И возможно, когда-нибудь, когда их собственные лица покроет карта морщин, доброта будет обнаружена и там.
Именно её Арман искал в личных делах, в лицах на фотографиях.
Были среди них сообразительные, умные, обучаемые.
Но не каждый был добр.
Гамаш посмотрел в открытую дверь кабинета, на собрание папок. Они ждут.
Он изучил их лица, точнее, их фотографии. Он запомнил их биографии, вернее, то, о чём они решились поведать. Он был в курсе их школьных отметок, их образования, их интересов.
Из множества он выделил её. Амелию. Ожидающую теперь с остальными.
Сердце замерло, и он вскочил.
Амелия Шоке!
Теперь он знал причину своего замешательства. Знал, почему бросил папку в бистро и почему вернулся за ней.
И почему он так сильно беспокоился из-за неё.
Дав папку Рейн-Мари, он надеялся, что жена поможет ему принять решение, скажет поступить так, как велит ему разум. Отказать этой девушке. Отвернуться от неё. Уйти, пока он ещё может.
И теперь он знал, почему.
Анри всхрапнул и засопел рядом, огонь в камине потрескивал, снег шелестел за окном.
Виной не её имя. Дело в её фамилии.
Шоке.
Необычная фамилия, хотя и не уникальная. Правильнее было бы написать Чокет.
Он бросился в кабинет, поднял её папку с пола и раскрыл. Ещё раз пробежал глазами скупое резюме. Когда он закрывал папку, его рука дрожала.
Почему-то захотелось бросить папку в камин. Позволить ей исчезнуть в огне. Спалить, как ведьму на костре.
Но вместо этого он направился в подвал.
Там он отпер дальнюю каморку. Здесь хранились материалы по его старым делам. В самом отдаленном углу каморки пряталась маленькая коробочка.
Там он это и обнаружил.
Так и есть.
Шоке.
Логика подсказывала, что он вполне может ошибаться. Каковы шансы, в самом деле? Но сердцем он чувствовал, что прав.
Тяжело шагая по ступеням, он поднялся в гостиную, и уставился в окно, на падающий снег.
Ребятня успела достать снегоступы, ещё пахнущие кедром, и устроила догонялки на деревенском лугу и снежки. Снежки летели во всех, кто попадался на глаза. Лепились снеговики. Отовсюду слышались смех и радостные крики.

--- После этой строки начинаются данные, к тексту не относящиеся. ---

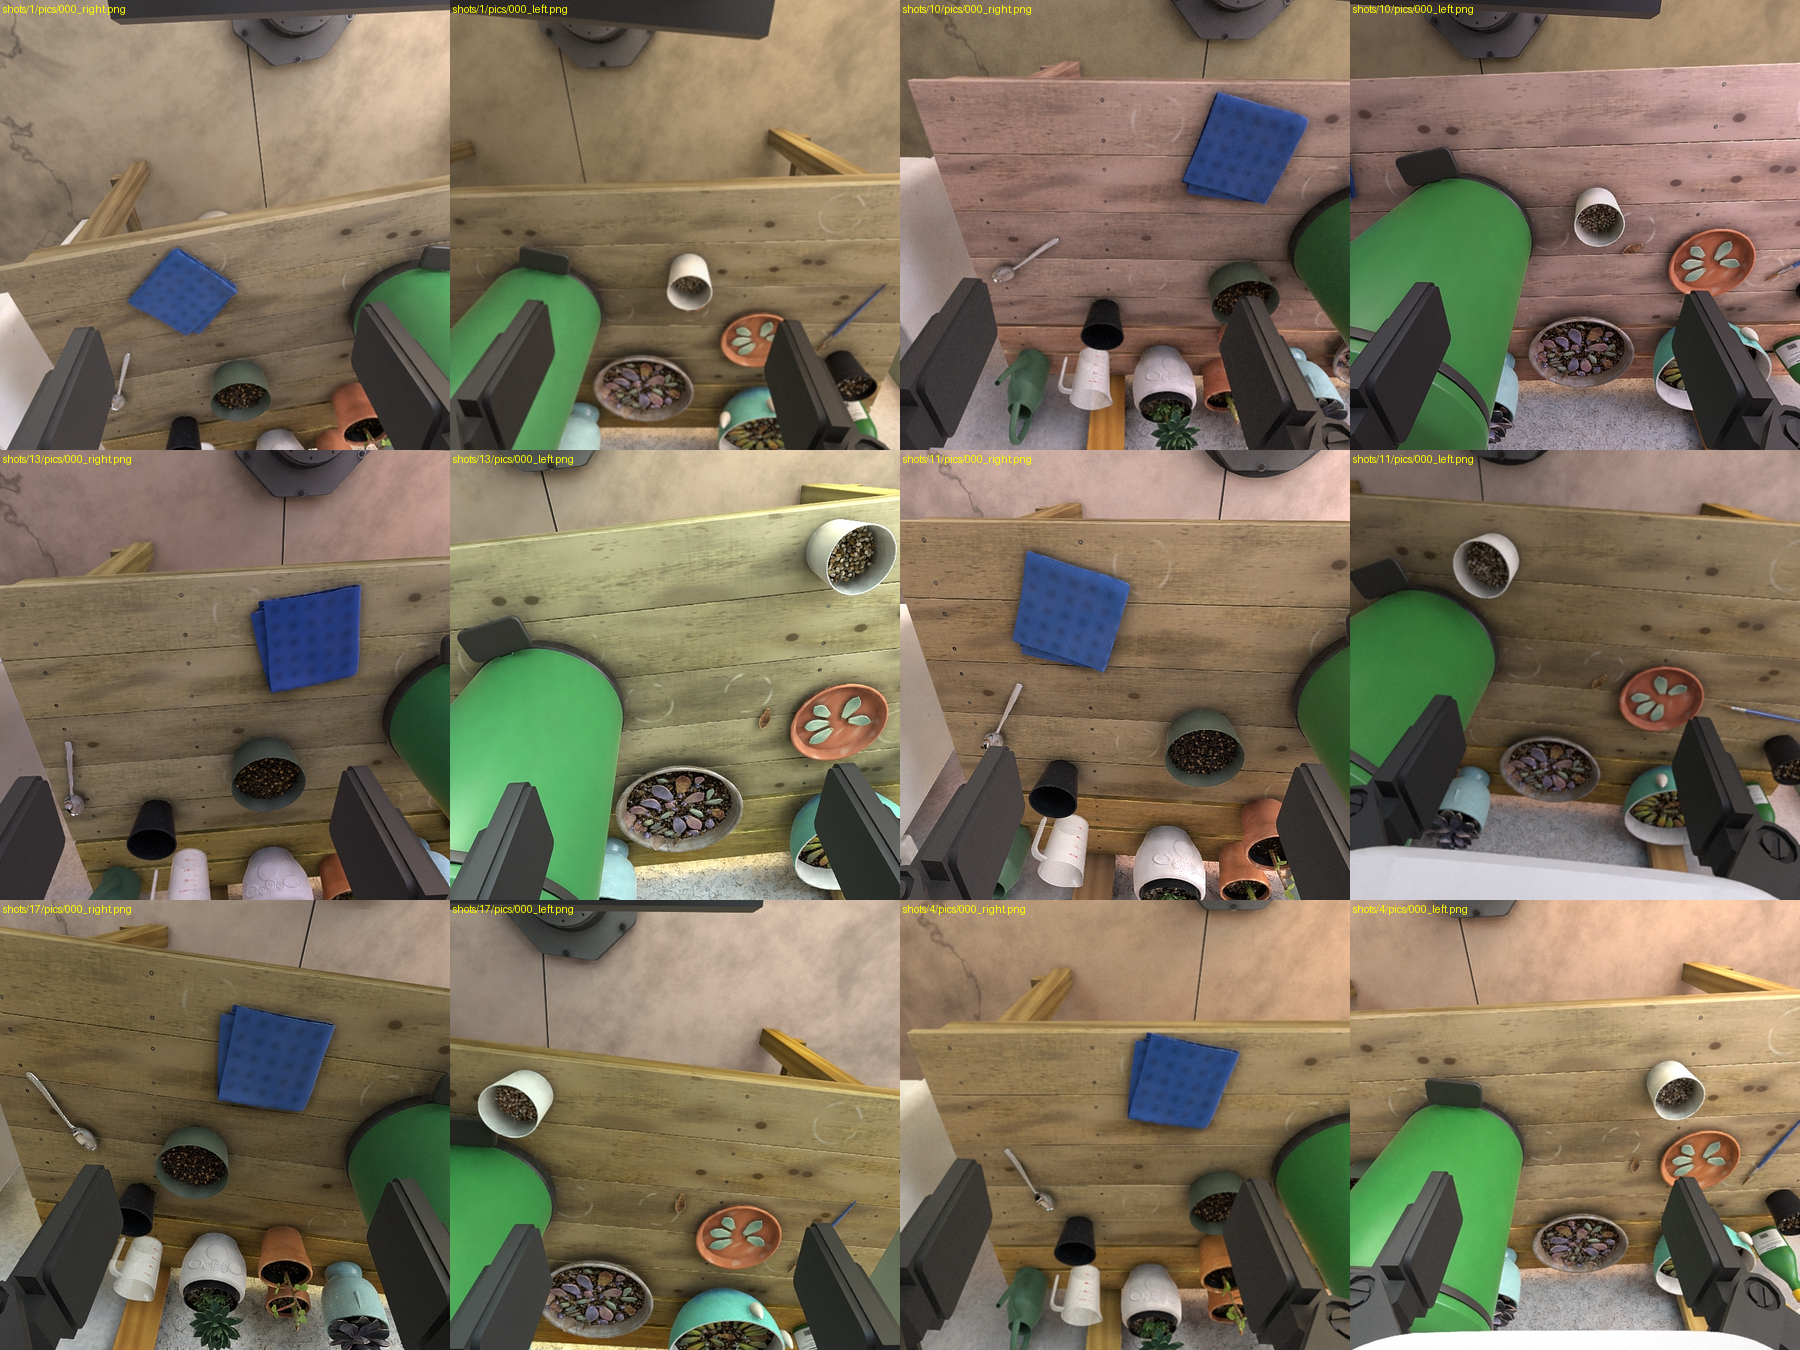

Гамаш отправился в кабинет и несколько часов посвятил изысканиям. Вернувшуюся Рейн-Мари он встретил стаканом виски и новостями:
— Мне нужно в Гаспе.
— В Гаспе?! — переспросила она, чтобы убедиться — не ослышалась ли. Гаспе — последнее, что она ожидала от него услышать. Бывает, что нужно в ванную. В магазин. В Монреаль, в конце концов. Но на полуостров, в Гаспе?! За сотни миль, туда, где дальний край Квебека омывают соленые волны?
— Поедешь, чтобы увидеться с ним? — и когда он кивнул, добавила: — Тогда я еду с тобой.
Он вернулся в кабинет и подошёл к переплетчатому окну, за которым обессилевшие от игр дети друг за дружкой падали в снег и, лежа на спине, махали руками и ногами, вырисовывая на снегу «ангелов».